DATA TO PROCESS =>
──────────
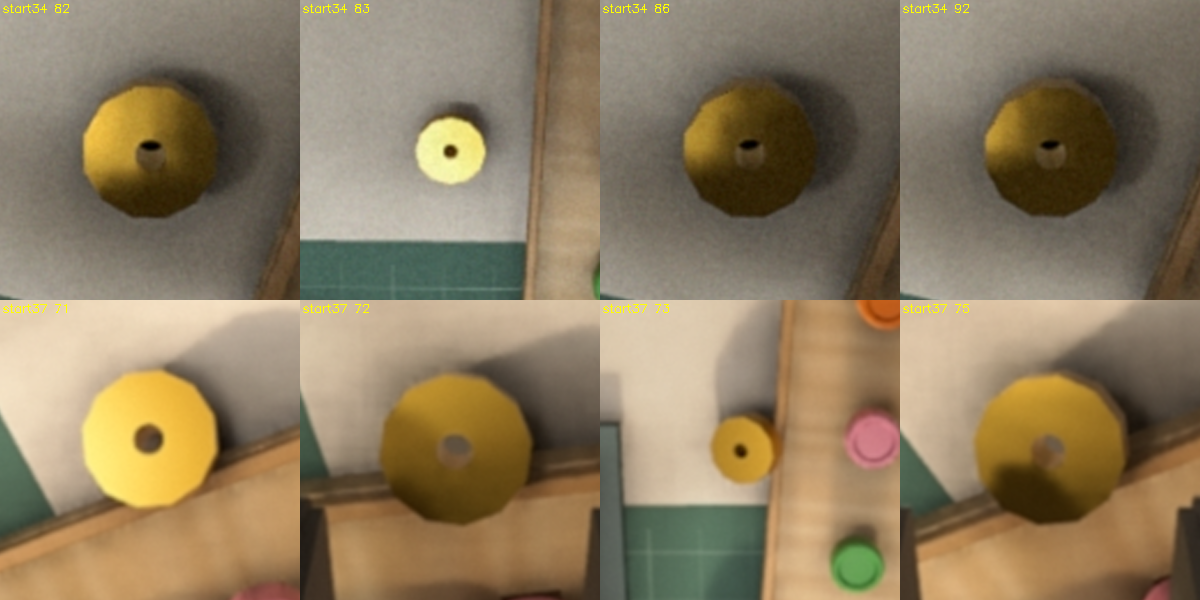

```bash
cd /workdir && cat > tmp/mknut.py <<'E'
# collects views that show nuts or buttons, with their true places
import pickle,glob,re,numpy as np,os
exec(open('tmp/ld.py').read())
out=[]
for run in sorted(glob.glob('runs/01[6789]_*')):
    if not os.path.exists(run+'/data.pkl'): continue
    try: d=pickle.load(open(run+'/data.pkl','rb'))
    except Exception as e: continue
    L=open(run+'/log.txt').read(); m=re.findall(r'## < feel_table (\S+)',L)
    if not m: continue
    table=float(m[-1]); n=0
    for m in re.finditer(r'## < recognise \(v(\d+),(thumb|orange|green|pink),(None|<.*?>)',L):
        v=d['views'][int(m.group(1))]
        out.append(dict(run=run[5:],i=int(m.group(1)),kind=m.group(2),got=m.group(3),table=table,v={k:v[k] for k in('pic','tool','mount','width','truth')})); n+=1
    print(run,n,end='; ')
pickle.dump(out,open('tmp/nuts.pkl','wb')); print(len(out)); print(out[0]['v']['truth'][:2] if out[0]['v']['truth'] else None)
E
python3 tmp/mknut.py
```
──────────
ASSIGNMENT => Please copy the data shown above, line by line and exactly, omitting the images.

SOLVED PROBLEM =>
```bash
cd /workdir && cat > tmp/mknut.py <<'E'
# collects views that show nuts or buttons, with their true places
import pickle,glob,re,numpy as np,os
exec(open('tmp/ld.py').read())
out=[]
for run in sorted(glob.glob('runs/01[6789]_*')):
    if not os.path.exists(run+'/data.pkl'): continue
    try: d=pickle.load(open(run+'/data.pkl','rb'))
    except Exception as e: continue
    L=open(run+'/log.txt').read(); m=re.findall(r'## < feel_table (\S+)',L)
    if not m: continue
    table=float(m[-1]); n=0
    for m in re.finditer(r'## < recognise \(v(\d+),(thumb|orange|green|pink),(None|<.*?>)',L):
        v=d['views'][int(m.group(1))]
        out.append(dict(run=run[5:],i=int(m.group(1)),kind=m.group(2),got=m.group(3),table=table,v={k:v[k] for k in('pic','tool','mount','width','truth')})); n+=1
    print(run,n,end='; ')
pickle.dump(out,open('tmp/nuts.pkl','wb')); print(len(out)); print(out[0]['v']['truth'][:2] if out[0]['v']['truth'] else None)
E
python3 tmp/mknut.py
```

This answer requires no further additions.